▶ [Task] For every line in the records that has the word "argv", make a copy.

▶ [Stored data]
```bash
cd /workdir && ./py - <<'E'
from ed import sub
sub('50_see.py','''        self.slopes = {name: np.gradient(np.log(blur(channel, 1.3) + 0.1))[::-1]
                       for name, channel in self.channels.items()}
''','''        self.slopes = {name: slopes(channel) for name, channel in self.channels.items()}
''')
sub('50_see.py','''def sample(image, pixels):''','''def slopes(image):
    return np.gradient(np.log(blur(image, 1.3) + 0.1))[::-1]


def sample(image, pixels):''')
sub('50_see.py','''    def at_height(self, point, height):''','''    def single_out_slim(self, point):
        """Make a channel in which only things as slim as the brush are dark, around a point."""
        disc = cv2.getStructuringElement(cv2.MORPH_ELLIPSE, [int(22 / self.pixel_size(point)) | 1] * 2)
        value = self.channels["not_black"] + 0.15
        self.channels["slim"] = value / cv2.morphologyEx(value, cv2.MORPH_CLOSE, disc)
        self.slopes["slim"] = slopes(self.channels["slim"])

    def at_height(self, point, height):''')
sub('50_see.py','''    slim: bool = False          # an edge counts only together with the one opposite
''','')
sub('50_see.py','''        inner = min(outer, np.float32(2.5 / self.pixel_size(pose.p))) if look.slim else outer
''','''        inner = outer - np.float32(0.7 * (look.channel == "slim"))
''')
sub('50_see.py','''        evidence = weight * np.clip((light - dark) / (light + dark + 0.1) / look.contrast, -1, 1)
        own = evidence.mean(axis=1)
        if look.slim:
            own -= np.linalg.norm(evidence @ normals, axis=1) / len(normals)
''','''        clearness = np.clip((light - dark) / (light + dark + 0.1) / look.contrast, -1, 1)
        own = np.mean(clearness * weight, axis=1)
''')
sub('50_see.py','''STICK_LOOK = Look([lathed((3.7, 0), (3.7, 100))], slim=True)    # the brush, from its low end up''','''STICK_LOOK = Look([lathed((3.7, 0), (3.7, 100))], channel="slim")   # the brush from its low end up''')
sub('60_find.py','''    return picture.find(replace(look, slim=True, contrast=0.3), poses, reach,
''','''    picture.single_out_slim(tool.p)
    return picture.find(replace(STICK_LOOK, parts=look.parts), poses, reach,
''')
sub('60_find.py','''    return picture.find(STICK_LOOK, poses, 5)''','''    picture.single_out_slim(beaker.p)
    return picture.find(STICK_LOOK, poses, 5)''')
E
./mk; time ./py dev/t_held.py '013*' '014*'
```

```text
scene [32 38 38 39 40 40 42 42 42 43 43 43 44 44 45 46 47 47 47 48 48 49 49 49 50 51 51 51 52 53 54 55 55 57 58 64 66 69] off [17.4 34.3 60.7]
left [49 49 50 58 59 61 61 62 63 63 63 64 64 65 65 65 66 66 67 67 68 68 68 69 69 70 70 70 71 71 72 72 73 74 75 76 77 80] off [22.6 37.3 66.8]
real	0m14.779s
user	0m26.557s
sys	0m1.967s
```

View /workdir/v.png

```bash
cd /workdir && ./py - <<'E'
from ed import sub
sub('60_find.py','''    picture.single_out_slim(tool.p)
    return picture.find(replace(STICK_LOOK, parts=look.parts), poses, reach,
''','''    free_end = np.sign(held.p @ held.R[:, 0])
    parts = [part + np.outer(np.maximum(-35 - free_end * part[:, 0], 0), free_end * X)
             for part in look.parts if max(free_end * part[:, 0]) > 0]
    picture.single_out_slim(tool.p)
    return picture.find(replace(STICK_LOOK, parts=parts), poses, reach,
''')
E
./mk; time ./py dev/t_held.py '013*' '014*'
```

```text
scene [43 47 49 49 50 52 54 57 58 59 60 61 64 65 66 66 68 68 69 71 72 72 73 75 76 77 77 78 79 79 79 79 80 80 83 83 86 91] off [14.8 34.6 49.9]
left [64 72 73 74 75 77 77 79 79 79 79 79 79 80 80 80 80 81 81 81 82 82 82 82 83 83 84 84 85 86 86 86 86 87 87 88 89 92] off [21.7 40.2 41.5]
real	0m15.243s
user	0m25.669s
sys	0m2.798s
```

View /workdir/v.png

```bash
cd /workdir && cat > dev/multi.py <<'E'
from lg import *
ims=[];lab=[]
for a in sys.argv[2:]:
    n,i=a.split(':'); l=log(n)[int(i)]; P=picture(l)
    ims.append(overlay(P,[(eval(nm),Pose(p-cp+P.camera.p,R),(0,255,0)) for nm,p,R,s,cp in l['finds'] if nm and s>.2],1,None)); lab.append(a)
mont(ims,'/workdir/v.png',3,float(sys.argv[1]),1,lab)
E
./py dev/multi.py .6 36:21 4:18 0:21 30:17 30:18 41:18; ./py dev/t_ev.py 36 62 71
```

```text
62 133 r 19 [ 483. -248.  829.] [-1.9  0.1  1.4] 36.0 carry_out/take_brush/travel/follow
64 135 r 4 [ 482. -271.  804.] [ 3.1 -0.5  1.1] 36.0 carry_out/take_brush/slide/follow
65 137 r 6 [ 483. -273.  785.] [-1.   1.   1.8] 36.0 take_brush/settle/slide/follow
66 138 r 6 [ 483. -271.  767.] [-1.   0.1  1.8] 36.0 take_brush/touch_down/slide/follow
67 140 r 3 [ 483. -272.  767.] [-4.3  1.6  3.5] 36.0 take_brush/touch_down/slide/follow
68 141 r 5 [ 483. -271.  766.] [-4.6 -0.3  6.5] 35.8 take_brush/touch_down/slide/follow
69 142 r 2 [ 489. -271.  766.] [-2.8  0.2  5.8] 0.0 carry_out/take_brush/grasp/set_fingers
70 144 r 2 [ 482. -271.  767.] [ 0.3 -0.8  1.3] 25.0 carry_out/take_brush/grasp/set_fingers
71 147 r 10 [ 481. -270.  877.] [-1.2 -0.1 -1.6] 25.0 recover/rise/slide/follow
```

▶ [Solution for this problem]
for a in sys.argv[2:]:
mont(ims,'/workdir/v.png',3,float(sys.argv[1]),1,lab)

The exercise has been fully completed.